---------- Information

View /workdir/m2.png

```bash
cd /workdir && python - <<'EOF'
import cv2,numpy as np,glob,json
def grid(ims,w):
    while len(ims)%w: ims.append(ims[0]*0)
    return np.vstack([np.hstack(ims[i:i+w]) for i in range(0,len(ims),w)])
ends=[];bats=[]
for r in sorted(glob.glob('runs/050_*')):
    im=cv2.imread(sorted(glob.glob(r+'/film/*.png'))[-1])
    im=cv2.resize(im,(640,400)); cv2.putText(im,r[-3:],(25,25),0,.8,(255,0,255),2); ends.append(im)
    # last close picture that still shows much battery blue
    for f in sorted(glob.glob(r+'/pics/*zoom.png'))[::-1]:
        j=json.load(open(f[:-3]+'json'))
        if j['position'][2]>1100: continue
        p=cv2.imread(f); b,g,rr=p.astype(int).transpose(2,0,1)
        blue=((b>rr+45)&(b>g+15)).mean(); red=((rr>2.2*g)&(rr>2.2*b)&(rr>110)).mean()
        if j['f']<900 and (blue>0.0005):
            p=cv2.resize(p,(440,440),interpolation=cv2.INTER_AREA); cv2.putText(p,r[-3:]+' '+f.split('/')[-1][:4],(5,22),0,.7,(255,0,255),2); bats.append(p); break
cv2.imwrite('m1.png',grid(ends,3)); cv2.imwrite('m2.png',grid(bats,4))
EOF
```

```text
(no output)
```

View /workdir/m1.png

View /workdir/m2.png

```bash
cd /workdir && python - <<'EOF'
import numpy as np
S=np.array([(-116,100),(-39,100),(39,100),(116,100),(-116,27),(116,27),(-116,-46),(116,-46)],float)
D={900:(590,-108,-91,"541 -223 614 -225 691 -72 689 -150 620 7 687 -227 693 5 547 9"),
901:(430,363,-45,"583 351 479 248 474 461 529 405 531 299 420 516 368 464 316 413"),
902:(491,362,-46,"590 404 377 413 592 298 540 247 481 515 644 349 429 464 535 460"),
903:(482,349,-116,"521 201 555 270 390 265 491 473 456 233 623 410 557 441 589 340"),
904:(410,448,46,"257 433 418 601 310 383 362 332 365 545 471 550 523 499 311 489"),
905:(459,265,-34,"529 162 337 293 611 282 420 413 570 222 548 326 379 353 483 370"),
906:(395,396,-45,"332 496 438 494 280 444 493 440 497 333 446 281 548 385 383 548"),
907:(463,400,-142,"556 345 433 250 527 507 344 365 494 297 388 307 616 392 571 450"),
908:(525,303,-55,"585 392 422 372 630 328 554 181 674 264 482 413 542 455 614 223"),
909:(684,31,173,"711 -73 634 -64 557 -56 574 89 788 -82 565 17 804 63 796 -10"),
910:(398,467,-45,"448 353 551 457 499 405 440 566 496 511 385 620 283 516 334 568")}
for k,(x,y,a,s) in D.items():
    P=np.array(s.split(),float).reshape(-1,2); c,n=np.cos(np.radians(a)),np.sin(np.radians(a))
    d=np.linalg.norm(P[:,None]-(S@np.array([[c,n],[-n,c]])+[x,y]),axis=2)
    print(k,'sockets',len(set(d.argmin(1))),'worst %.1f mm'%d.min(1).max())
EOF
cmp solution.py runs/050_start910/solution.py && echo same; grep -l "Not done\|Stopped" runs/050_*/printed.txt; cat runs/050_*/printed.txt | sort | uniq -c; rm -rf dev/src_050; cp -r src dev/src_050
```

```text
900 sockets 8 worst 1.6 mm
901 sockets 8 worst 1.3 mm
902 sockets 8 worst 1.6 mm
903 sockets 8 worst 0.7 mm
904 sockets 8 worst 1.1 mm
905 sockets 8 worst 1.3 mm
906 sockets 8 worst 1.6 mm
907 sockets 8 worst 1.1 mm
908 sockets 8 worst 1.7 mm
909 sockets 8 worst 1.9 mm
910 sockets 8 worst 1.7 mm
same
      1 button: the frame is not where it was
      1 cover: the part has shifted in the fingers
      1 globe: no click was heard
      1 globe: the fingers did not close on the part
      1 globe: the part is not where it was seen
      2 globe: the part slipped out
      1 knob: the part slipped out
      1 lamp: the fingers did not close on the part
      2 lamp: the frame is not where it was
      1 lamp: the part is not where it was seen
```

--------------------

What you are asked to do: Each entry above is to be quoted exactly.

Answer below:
View /workdir/m2.png

```bash
cd /workdir && python - <<'EOF'
import cv2,numpy as np,glob,json
def grid(ims,w):
    while len(ims)%w: ims.append(ims[0]*0)
    return np.vstack([np.hstack(ims[i:i+w]) for i in range(0,len(ims),w)])
ends=[];bats=[]
for r in sorted(glob.glob('runs/050_*')):
    im=cv2.imread(sorted(glob.glob(r+'/film/*.png'))[-1])
    im=cv2.resize(im,(640,400)); cv2.putText(im,r[-3:],(25,25),0,.8,(255,0,255),2); ends.append(im)
    # last close picture that still shows much battery blue
    for f in sorted(glob.glob(r+'/pics/*zoom.png'))[::-1]:
        j=json.load(open(f[:-3]+'json'))
        if j['position'][2]>1100: continue
        p=cv2.imread(f); b,g,rr=p.astype(int).transpose(2,0,1)
        blue=((b>rr+45)&(b>g+15)).mean(); red=((rr>2.2*g)&(rr>2.2*b)&(rr>110)).mean()
        if j['f']<900 and (blue>0.0005):
            p=cv2.resize(p,(440,440),interpolation=cv2.INTER_AREA); cv2.putText(p,r[-3:]+' '+f.split('/')[-1][:4],(5,22),0,.7,(255,0,255),2); bats.append(p); break
cv2.imwrite('m1.png',grid(ends,3)); cv2.imwrite('m2.png',grid(bats,4))
EOF
```

```text
(no output)
```

View /workdir/m1.png

View /workdir/m2.png

```bash
cd /workdir && python - <<'EOF'
import numpy as np
S=np.array([(-116,100),(-39,100),(39,100),(116,100),(-116,27),(116,27),(-116,-46),(116,-46)],float)
D={900:(590,-108,-91,"541 -223 614 -225 691 -72 689 -150 620 7 687 -227 693 5 547 9"),
901:(430,363,-45,"583 351 479 248 474 461 529 405 531 299 420 516 368 464 316 413"),
902:(491,362,-46,"590 404 377 413 592 298 540 247 481 515 644 349 429 464 535 460"),
903:(482,349,-116,"521 201 555 270 390 265 491 473 456 233 623 410 557 441 589 340"),
904:(410,448,46,"257 433 418 601 310 383 362 332 365 545 471 550 523 499 311 489"),
905:(459,265,-34,"529 162 337 293 611 282 420 413 570 222 548 326 379 353 483 370"),
906:(395,396,-45,"332 496 438 494 280 444 493 440 497 333 446 281 548 385 383 548"),
907:(463,400,-142,"556 345 433 250 527 507 344 365 494 297 388 307 616 392 571 450"),
908:(525,303,-55,"585 392 422 372 630 328 554 181 674 264 482 413 542 455 614 223"),
909:(684,31,173,"711 -73 634 -64 557 -56 574 89 788 -82 565 17 804 63 796 -10"),
910:(398,467,-45,"448 353 551 457 499 405 440 566 496 511 385 620 283 516 334 568")}
for k,(x,y,a,s) in D.items():
    P=np.array(s.split(),float).reshape(-1,2); c,n=np.cos(np.radians(a)),np.sin(np.radians(a))
    d=np.linalg.norm(P[:,None]-(S@np.array([[c,n],[-n,c]])+[x,y]),axis=2)
    print(k,'sockets',len(set(d.argmin(1))),'worst %.1f mm'%d.min(1).max())
EOF
cmp solution.py runs/050_start910/solution.py && echo same; grep -l "Not done\|Stopped" runs/050_*/printed.txt; cat runs/050_*/printed.txt | sort | uniq -c; rm -rf dev/src_050; cp -r src dev/src_050
```

```text
900 sockets 8 worst 1.6 mm
901 sockets 8 worst 1.3 mm
902 sockets 8 worst 1.6 mm
903 sockets 8 worst 0.7 mm
904 sockets 8 worst 1.1 mm
905 sockets 8 worst 1.3 mm
906 sockets 8 worst 1.6 mm
907 sockets 8 worst 1.1 mm
908 sockets 8 worst 1.7 mm
909 sockets 8 worst 1.9 mm
910 sockets 8 worst 1.7 mm
same
      1 button: the frame is not where it was
      1 cover: the part has shifted in the fingers
      1 globe: no click was heard
      1 globe: the fingers did not close on the part
      1 globe: the part is not where it was seen
      2 globe: the part slipped out
      1 knob: the part slipped out
      1 lamp: the fingers did not close on the part
      2 lamp: the frame is not where it was
      1 lamp: the part is not where it was seen
```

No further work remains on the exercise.